Monthly Forecast – December 2022
Forecast updates
One of the most significant considerations for this forecast is if and when China will return to markets. Historically, when China’s demand eases, no other nation or group of countries can absorb that lost volume – it appears 2022 may be no different. So far, milk production from major exporting regions lagged last year, with the United States and Europe pulling ahead in recent months. While milk production has been slow to materialize, the lost volume from the world’s largest dairy product importer has outpaced supply slowdowns making markets sluggish as the year-end fast approaches.
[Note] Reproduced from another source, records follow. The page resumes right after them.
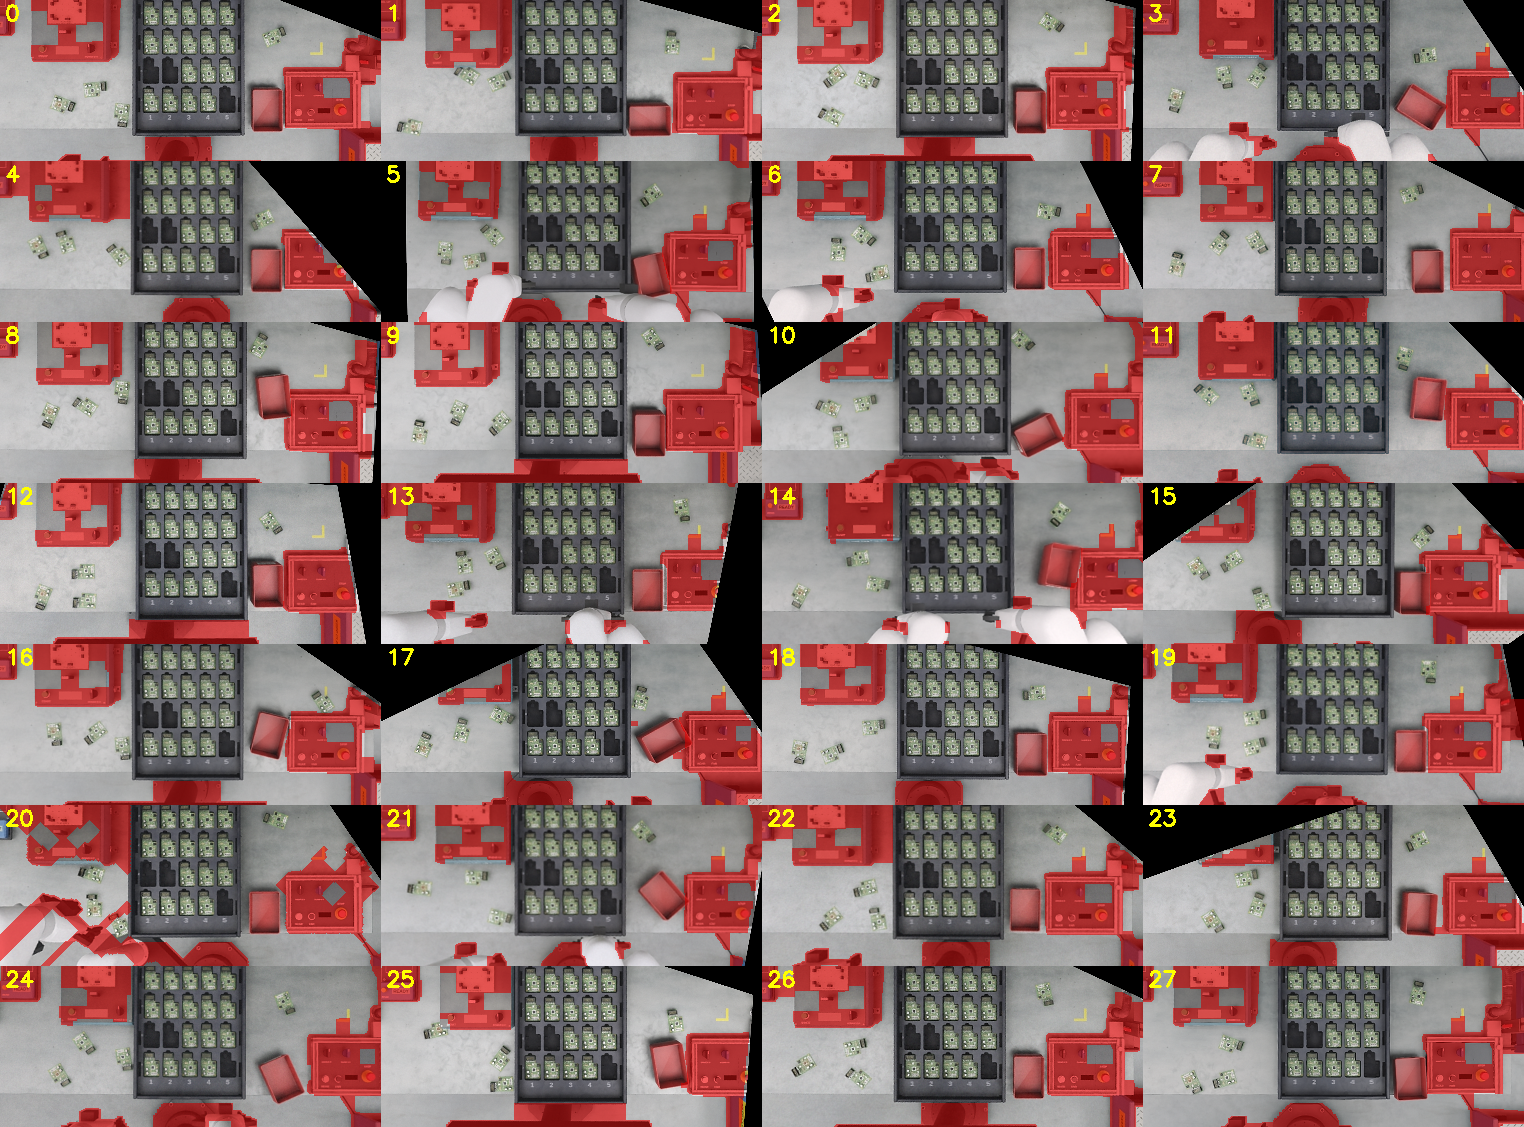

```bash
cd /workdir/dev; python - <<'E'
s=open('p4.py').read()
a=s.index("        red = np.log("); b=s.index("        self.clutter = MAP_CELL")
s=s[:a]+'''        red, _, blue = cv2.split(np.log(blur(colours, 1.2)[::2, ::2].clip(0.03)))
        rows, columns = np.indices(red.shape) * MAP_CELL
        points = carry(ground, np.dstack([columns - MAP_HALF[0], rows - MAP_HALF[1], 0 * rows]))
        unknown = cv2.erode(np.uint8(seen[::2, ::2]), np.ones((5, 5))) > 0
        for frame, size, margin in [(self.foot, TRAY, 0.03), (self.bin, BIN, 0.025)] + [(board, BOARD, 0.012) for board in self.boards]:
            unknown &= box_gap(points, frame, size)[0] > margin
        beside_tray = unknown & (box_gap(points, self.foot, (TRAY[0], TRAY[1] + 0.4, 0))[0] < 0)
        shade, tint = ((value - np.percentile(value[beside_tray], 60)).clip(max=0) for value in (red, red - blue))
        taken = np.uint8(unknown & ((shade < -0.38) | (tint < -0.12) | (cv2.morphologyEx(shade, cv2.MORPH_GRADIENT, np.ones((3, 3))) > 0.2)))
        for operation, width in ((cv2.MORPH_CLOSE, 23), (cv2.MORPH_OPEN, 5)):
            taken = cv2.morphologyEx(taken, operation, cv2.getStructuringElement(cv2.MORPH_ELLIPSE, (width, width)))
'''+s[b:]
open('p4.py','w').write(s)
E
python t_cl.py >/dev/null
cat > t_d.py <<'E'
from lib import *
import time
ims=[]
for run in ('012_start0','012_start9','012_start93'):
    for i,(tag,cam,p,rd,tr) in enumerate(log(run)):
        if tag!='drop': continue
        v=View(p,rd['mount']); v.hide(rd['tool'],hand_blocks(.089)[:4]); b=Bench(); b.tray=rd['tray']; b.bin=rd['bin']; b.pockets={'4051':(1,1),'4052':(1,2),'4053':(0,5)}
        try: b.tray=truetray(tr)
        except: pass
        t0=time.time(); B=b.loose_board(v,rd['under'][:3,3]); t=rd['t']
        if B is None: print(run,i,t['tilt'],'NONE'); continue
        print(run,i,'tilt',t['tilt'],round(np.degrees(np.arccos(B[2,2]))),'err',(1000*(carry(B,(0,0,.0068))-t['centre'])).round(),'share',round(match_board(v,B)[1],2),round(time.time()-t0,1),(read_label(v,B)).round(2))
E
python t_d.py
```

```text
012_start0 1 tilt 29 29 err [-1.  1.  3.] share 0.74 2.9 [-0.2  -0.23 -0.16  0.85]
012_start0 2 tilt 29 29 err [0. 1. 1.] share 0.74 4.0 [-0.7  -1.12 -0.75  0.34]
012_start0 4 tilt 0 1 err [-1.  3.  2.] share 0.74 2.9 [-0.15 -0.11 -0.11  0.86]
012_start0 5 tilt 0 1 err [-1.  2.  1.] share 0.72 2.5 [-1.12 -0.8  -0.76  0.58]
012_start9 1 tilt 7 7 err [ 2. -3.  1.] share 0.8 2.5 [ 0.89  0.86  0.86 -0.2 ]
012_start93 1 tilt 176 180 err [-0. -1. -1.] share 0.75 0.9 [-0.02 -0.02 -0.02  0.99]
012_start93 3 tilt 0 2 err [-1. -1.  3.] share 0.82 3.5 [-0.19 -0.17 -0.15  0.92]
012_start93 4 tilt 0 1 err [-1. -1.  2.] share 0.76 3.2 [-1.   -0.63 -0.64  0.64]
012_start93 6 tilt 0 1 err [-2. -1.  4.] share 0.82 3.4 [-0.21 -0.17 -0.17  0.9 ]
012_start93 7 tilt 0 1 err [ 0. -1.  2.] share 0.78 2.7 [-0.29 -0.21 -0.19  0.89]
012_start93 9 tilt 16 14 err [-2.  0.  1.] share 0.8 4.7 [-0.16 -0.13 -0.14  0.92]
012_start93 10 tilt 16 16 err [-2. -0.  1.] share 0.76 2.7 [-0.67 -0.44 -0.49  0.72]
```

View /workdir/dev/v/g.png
- Months of higher prices have started to encourage milk production. Add to that, major plant expansions in the middle of the United States are helping to bring new cows and dairies online. However modest, those gains are starting to drag on dairy product prices.
- For this forecast, Ceres revised NDM prices lower for 2023-2025. Prices should remain elevated compared to the previous five years but less than this year due to lackluster demand from China.
- While China has announced efforts to reduce its zero-Covid policy, most experts suggest it will be a bumpy road to normalcy due to low uptake of vaccines and boosters and very low natural immunity – implying periodic spread and sickness.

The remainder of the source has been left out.